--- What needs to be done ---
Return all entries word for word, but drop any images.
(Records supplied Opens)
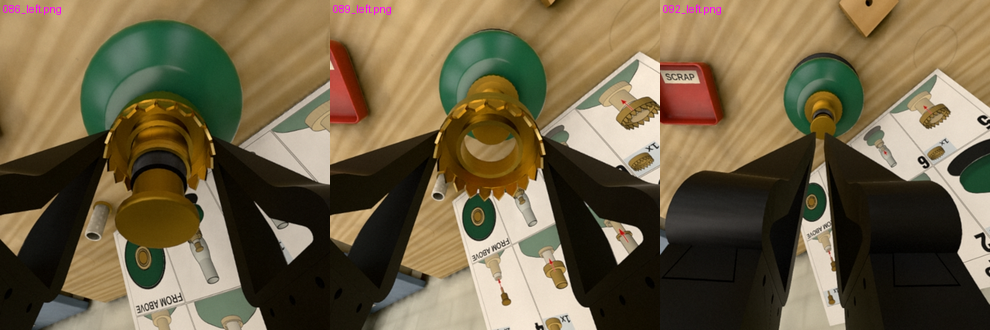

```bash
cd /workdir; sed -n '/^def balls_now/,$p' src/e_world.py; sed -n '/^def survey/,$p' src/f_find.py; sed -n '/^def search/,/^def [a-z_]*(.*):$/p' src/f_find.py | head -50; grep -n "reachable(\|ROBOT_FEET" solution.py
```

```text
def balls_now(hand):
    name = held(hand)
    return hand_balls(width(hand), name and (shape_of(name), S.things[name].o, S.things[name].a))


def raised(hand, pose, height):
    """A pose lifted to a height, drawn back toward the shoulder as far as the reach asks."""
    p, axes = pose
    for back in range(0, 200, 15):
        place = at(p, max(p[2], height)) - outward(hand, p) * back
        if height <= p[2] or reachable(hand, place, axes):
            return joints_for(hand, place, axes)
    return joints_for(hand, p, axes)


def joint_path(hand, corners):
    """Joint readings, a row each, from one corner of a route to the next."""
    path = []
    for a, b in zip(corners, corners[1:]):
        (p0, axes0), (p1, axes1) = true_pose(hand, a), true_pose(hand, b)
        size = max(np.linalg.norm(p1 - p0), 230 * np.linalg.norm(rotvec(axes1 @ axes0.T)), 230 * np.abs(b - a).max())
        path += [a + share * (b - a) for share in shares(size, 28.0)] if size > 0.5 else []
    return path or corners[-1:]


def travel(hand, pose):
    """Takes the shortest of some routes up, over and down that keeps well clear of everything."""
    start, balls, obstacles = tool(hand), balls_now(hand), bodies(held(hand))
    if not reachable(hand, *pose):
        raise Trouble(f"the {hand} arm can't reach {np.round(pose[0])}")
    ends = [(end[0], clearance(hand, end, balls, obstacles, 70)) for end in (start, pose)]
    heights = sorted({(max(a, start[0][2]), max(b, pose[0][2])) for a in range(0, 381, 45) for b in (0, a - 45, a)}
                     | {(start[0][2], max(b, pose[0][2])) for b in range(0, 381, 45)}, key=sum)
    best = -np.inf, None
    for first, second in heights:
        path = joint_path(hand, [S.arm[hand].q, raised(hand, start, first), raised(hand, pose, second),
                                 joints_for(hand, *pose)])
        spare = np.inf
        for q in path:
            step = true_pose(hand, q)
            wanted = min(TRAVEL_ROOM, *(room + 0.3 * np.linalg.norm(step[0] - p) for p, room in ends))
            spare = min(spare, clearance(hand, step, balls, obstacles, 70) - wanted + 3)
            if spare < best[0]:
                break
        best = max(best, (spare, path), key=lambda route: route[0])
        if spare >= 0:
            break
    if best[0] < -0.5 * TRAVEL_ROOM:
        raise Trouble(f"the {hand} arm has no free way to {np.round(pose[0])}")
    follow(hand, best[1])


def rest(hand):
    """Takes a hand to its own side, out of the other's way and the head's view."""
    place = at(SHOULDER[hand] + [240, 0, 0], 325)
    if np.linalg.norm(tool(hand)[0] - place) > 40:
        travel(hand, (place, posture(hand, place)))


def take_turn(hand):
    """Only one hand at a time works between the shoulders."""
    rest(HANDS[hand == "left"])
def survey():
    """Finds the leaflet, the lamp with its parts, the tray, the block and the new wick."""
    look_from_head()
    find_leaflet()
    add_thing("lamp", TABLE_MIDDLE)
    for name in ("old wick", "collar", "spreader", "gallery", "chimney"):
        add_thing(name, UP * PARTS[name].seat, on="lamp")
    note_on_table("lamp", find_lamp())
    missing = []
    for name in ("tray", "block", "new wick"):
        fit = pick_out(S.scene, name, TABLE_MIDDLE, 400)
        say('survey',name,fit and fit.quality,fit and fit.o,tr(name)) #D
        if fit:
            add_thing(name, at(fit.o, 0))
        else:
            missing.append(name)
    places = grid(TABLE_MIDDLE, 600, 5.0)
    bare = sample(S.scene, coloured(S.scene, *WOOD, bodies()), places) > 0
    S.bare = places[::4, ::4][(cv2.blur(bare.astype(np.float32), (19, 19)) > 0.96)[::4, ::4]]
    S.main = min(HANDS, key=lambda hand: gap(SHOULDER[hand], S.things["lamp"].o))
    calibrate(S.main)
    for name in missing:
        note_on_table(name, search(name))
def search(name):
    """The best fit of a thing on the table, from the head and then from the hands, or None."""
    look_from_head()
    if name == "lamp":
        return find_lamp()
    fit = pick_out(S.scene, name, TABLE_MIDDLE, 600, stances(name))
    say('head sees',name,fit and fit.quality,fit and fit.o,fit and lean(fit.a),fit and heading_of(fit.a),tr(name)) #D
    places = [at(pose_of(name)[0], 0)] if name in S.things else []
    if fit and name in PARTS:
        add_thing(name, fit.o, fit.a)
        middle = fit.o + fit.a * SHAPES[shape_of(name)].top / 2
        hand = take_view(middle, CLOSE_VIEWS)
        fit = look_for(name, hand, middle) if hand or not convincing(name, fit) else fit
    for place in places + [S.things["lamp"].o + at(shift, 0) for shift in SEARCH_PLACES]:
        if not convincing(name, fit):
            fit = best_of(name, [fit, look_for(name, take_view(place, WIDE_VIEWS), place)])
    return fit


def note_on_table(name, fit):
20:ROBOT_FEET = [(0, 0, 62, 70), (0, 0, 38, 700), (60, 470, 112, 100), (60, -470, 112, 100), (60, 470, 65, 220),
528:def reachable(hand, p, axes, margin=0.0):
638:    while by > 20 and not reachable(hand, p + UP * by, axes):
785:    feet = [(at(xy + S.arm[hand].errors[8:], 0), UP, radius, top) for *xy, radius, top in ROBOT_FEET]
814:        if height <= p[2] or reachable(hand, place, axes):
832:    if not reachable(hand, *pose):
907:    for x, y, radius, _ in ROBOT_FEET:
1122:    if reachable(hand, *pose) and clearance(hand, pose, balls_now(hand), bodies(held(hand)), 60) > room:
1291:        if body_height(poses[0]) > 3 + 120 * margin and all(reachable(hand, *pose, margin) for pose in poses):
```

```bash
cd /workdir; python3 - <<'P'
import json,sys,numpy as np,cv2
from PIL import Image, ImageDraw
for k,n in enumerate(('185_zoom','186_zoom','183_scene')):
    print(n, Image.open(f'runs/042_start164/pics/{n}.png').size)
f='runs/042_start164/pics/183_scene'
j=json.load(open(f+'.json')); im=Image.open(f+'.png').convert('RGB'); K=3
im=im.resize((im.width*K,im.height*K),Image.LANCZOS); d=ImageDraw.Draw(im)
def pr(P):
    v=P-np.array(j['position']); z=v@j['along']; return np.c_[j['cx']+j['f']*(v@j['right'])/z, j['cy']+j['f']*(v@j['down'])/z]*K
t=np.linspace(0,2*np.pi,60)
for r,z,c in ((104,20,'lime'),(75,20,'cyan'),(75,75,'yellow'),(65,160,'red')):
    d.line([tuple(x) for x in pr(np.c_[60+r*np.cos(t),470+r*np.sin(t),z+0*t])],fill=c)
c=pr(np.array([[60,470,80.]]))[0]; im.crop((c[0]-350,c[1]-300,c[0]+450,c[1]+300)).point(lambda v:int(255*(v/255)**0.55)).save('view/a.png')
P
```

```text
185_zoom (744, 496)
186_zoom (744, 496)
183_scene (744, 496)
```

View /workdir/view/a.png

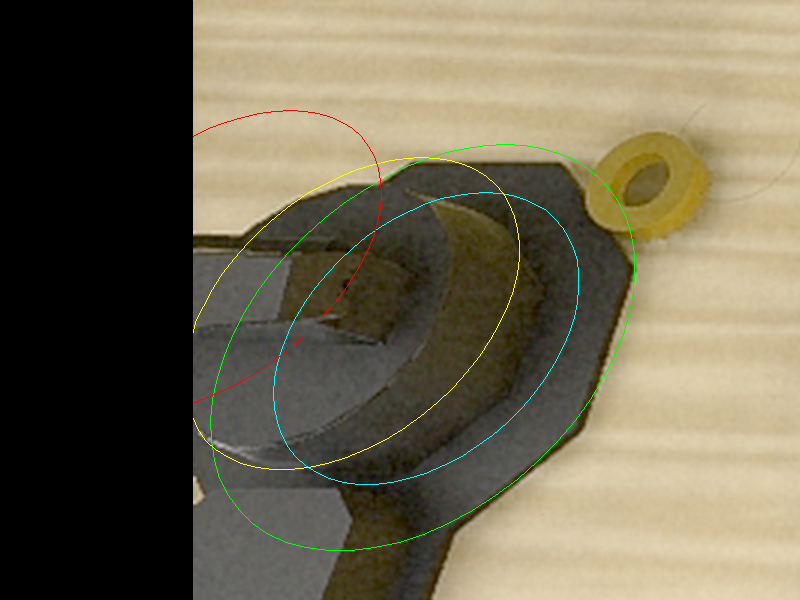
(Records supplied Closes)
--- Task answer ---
```bash
cd /workdir; sed -n '/^def balls_now/,$p' src/e_world.py; sed -n '/^def survey/,$p' src/f_find.py; sed -n '/^def search/,/^def [a-z_]*(.*):$/p' src/f_find.py | head -50; grep -n "reachable(\|ROBOT_FEET" solution.py
```

```text
def balls_now(hand):
    name = held(hand)
    return hand_balls(width(hand), name and (shape_of(name), S.things[name].o, S.things[name].a))


def raised(hand, pose, height):
    """A pose lifted to a height, drawn back toward the shoulder as far as the reach asks."""
    p, axes = pose
    for back in range(0, 200, 15):
        place = at(p, max(p[2], height)) - outward(hand, p) * back
        if height <= p[2] or reachable(hand, place, axes):
            return joints_for(hand, place, axes)
    return joints_for(hand, p, axes)


def joint_path(hand, corners):
    """Joint readings, a row each, from one corner of a route to the next."""
    path = []
    for a, b in zip(corners, corners[1:]):
        (p0, axes0), (p1, axes1) = true_pose(hand, a), true_pose(hand, b)
        size = max(np.linalg.norm(p1 - p0), 230 * np.linalg.norm(rotvec(axes1 @ axes0.T)), 230 * np.abs(b - a).max())
        path += [a + share * (b - a) for share in shares(size, 28.0)] if size > 0.5 else []
    return path or corners[-1:]


def travel(hand, pose):
    """Takes the shortest of some routes up, over and down that keeps well clear of everything."""
    start, balls, obstacles = tool(hand), balls_now(hand), bodies(held(hand))
    if not reachable(hand, *pose):
        raise Trouble(f"the {hand} arm can't reach {np.round(pose[0])}")
    ends = [(end[0], clearance(hand, end, balls, obstacles, 70)) for end in (start, pose)]
    heights = sorted({(max(a, start[0][2]), max(b, pose[0][2])) for a in range(0, 381, 45) for b in (0, a - 45, a)}
                     | {(start[0][2], max(b, pose[0][2])) for b in range(0, 381, 45)}, key=sum)
    best = -np.inf, None
    for first, second in heights:
        path = joint_path(hand, [S.arm[hand].q, raised(hand, start, first), raised(hand, pose, second),
                                 joints_for(hand, *pose)])
        spare = np.inf
        for q in path:
            step = true_pose(hand, q)
            wanted = min(TRAVEL_ROOM, *(room + 0.3 * np.linalg.norm(step[0] - p) for p, room in ends))
            spare = min(spare, clearance(hand, step, balls, obstacles, 70) - wanted + 3)
            if spare < best[0]:
                break
        best = max(best, (spare, path), key=lambda route: route[0])
        if spare >= 0:
            break
    if best[0] < -0.5 * TRAVEL_ROOM:
        raise Trouble(f"the {hand} arm has no free way to {np.round(pose[0])}")
    follow(hand, best[1])


def rest(hand):
    """Takes a hand to its own side, out of the other's way and the head's view."""
    place = at(SHOULDER[hand] + [240, 0, 0], 325)
    if np.linalg.norm(tool(hand)[0] - place) > 40:
        travel(hand, (place, posture(hand, place)))


def take_turn(hand):
    """Only one hand at a time works between the shoulders."""
    rest(HANDS[hand == "left"])
def survey():
    """Finds the leaflet, the lamp with its parts, the tray, the block and the new wick."""
    look_from_head()
    find_leaflet()
    add_thing("lamp", TABLE_MIDDLE)
    for name in ("old wick", "collar", "spreader", "gallery", "chimney"):
        add_thing(name, UP * PARTS[name].seat, on="lamp")
    note_on_table("lamp", find_lamp())
    missing = []
    for name in ("tray", "block", "new wick"):
        fit = pick_out(S.scene, name, TABLE_MIDDLE, 400)
        say('survey',name,fit and fit.quality,fit and fit.o,tr(name)) #D
        if fit:
            add_thing(name, at(fit.o, 0))
        else:
            missing.append(name)
    places = grid(TABLE_MIDDLE, 600, 5.0)
    bare = sample(S.scene, coloured(S.scene, *WOOD, bodies()), places) > 0
    S.bare = places[::4, ::4][(cv2.blur(bare.astype(np.float32), (19, 19)) > 0.96)[::4, ::4]]
    S.main = min(HANDS, key=lambda hand: gap(SHOULDER[hand], S.things["lamp"].o))
    calibrate(S.main)
    for name in missing:
        note_on_table(name, search(name))
def search(name):
    """The best fit of a thing on the table, from the head and then from the hands, or None."""
    look_from_head()
    if name == "lamp":
        return find_lamp()
    fit = pick_out(S.scene, name, TABLE_MIDDLE, 600, stances(name))
    say('head sees',name,fit and fit.quality,fit and fit.o,fit and lean(fit.a),fit and heading_of(fit.a),tr(name)) #D
    places = [at(pose_of(name)[0], 0)] if name in S.things else []
    if fit and name in PARTS:
        add_thing(name, fit.o, fit.a)
        middle = fit.o + fit.a * SHAPES[shape_of(name)].top / 2
        hand = take_view(middle, CLOSE_VIEWS)
        fit = look_for(name, hand, middle) if hand or not convincing(name, fit) else fit
    for place in places + [S.things["lamp"].o + at(shift, 0) for shift in SEARCH_PLACES]:
        if not convincing(name, fit):
            fit = best_of(name, [fit, look_for(name, take_view(place, WIDE_VIEWS), place)])
    return fit


def note_on_table(name, fit):
20:ROBOT_FEET = [(0, 0, 62, 70), (0, 0, 38, 700), (60, 470, 112, 100), (60, -470, 112, 100), (60, 470, 65, 220),
528:def reachable(hand, p, axes, margin=0.0):
638:    while by > 20 and not reachable(hand, p + UP * by, axes):
785:    feet = [(at(xy + S.arm[hand].errors[8:], 0), UP, radius, top) for *xy, radius, top in ROBOT_FEET]
814:        if height <= p[2] or reachable(hand, place, axes):
832:    if not reachable(hand, *pose):
907:    for x, y, radius, _ in ROBOT_FEET:
1122:    if reachable(hand, *pose) and clearance(hand, pose, balls_now(hand), bodies(held(hand)), 60) > room:
1291:        if body_height(poses[0]) > 3 + 120 * margin and all(reachable(hand, *pose, margin) for pose in poses):
```

```bash
cd /workdir; python3 - <<'P'
import json,sys,numpy as np,cv2
from PIL import Image, ImageDraw
for k,n in enumerate(('185_zoom','186_zoom','183_scene')):
    print(n, Image.open(f'runs/042_start164/pics/{n}.png').size)
f='runs/042_start164/pics/183_scene'
j=json.load(open(f+'.json')); im=Image.open(f+'.png').convert('RGB'); K=3
im=im.resize((im.width*K,im.height*K),Image.LANCZOS); d=ImageDraw.Draw(im)
def pr(P):
    v=P-np.array(j['position']); z=v@j['along']; return np.c_[j['cx']+j['f']*(v@j['right'])/z, j['cy']+j['f']*(v@j['down'])/z]*K
t=np.linspace(0,2*np.pi,60)
for r,z,c in ((104,20,'lime'),(75,20,'cyan'),(75,75,'yellow'),(65,160,'red')):
    d.line([tuple(x) for x in pr(np.c_[60+r*np.cos(t),470+r*np.sin(t),z+0*t])],fill=c)
c=pr(np.array([[60,470,80.]]))[0]; im.crop((c[0]-350,c[1]-300,c[0]+450,c[1]+300)).point(lambda v:int(255*(v/255)**0.55)).save('view/a.png')
P
```

```text
185_zoom (744, 496)
186_zoom (744, 496)
183_scene (744, 496)
```

View /workdir/view/a.png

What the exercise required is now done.